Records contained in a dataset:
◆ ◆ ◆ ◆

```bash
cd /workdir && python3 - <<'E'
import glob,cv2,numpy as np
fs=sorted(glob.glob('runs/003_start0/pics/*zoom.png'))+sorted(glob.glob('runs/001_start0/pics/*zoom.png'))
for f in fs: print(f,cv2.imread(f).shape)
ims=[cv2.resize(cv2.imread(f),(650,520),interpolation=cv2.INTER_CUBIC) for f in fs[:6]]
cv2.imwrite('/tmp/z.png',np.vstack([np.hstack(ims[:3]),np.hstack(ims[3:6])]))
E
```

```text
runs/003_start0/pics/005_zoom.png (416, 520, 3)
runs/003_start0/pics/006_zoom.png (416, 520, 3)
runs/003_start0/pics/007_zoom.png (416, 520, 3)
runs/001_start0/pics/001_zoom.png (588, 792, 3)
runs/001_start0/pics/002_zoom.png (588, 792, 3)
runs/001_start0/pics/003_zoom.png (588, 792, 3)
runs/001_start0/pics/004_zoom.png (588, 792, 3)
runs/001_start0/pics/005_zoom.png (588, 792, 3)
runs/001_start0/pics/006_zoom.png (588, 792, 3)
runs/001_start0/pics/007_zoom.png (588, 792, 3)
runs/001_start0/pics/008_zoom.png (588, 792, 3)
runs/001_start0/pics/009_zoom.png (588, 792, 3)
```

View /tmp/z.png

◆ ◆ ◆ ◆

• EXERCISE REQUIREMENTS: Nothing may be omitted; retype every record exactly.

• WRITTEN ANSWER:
```bash
cd /workdir && python3 - <<'E'
import glob,cv2,numpy as np
fs=sorted(glob.glob('runs/003_start0/pics/*zoom.png'))+sorted(glob.glob('runs/001_start0/pics/*zoom.png'))
for f in fs: print(f,cv2.imread(f).shape)
ims=[cv2.resize(cv2.imread(f),(650,520),interpolation=cv2.INTER_CUBIC) for f in fs[:6]]
cv2.imwrite('/tmp/z.png',np.vstack([np.hstack(ims[:3]),np.hstack(ims[3:6])]))
E
```

```text
runs/003_start0/pics/005_zoom.png (416, 520, 3)
runs/003_start0/pics/006_zoom.png (416, 520, 3)
runs/003_start0/pics/007_zoom.png (416, 520, 3)
runs/001_start0/pics/001_zoom.png (588, 792, 3)
runs/001_start0/pics/002_zoom.png (588, 792, 3)
runs/001_start0/pics/003_zoom.png (588, 792, 3)
runs/001_start0/pics/004_zoom.png (588, 792, 3)
runs/001_start0/pics/005_zoom.png (588, 792, 3)
runs/001_start0/pics/006_zoom.png (588, 792, 3)
runs/001_start0/pics/007_zoom.png (588, 792, 3)
runs/001_start0/pics/008_zoom.png (588, 792, 3)
runs/001_start0/pics/009_zoom.png (588, 792, 3)
```

View /tmp/z.png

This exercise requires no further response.